I know that I hate leaving the house to go to work out, but I hate wasting money.  We’ve paid the personal trainer a ton of cash, and last-minute canceling means we lose that cash, so I’m incentivized to go.

But when my back aches and I don’t want to go in because I know it’ll be bodywork day, there’s Gini.  If it was just me, I’d skip it and say “fuck it.”  But I wisely signed Gini up to go with me at the same time, because if I don’t want to go I have to look my wife in the eye and tell her I’m so lazy that I’ll literally fling our money out the window.  And have my wife, in turn, look sad because she has to go to the trainer alone.

Or maybe she’d stay home with me and slack off.  In which case I’d be subverting my wife’s health, because in the wake of her own heart problems, we need to work out.

Gini wants to quit some days, but then she’d have to look me in the eye.  And for her, pleasing the trainer has become a part of her ritual – she needs external affirmation to function optimally – so knowing that she’d disappoint the trainer and worsen my health, she goes.

I’ve set this whole thing up so we’re hostages to each other.  It doesn’t make us happy, but it does get us there.

I wish I wasn’t so smart about my laziness.


Do I feel any different?  Not really.

I want to say that yes, I’m filled with vibrancy and pep, and that everyone notices how much more hale I look, but this is subtle stuff; it’s how I stand, how I walk, how I breathe.  When I jogged, every day I could say, “Hey, I did another quarter of a block” and then I’d jog everywhere and whoo, look how in shape I am.

This is a sweaty, cardio workout.  My heart pounds.  But it’s entirely core work.
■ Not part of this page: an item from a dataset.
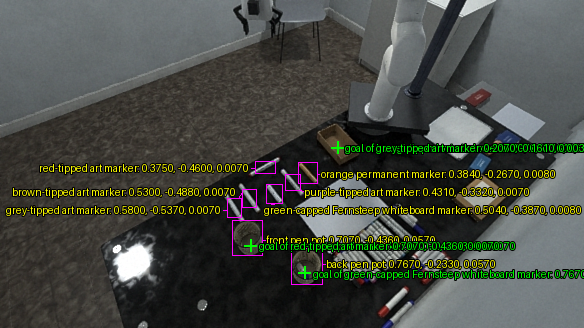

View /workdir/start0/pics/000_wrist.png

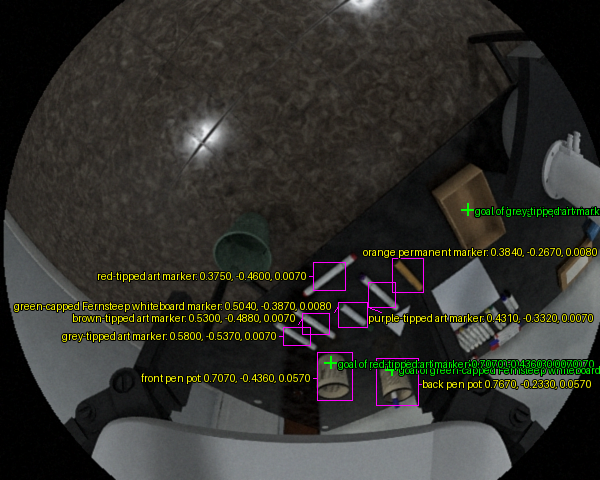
I joke that one day I’ll find a child trapped underneath a car and the only way I can shift the car is with my freshly-swole shoulderblade muscles, but that’s not happening.

I’m not out of breath much.  But I’m also not feeling like super athlete, either.  Which is, in a sense, good; this feels more like life instead of some weird aberration – The Summer I Could Jog For Five Kilometers.

But I do wish I could point to something a little more impressive for strangers.  As it is, asking people, Did you see me get off that couch? is asking a bit much of my guests.


We signed up for three months of personal training to see what effect it had upon our lives.

At this point, Gini and I are in firm agreement: Let’s try it for another three months.

If it’s a lifestyle, it’ll be an expensive one.  But as I’ve mused in the past: if we take all the cash we spent on going out to eat and spent it on getting healthy, would that be so bad?

It’s a process.  We’ll see how it goes.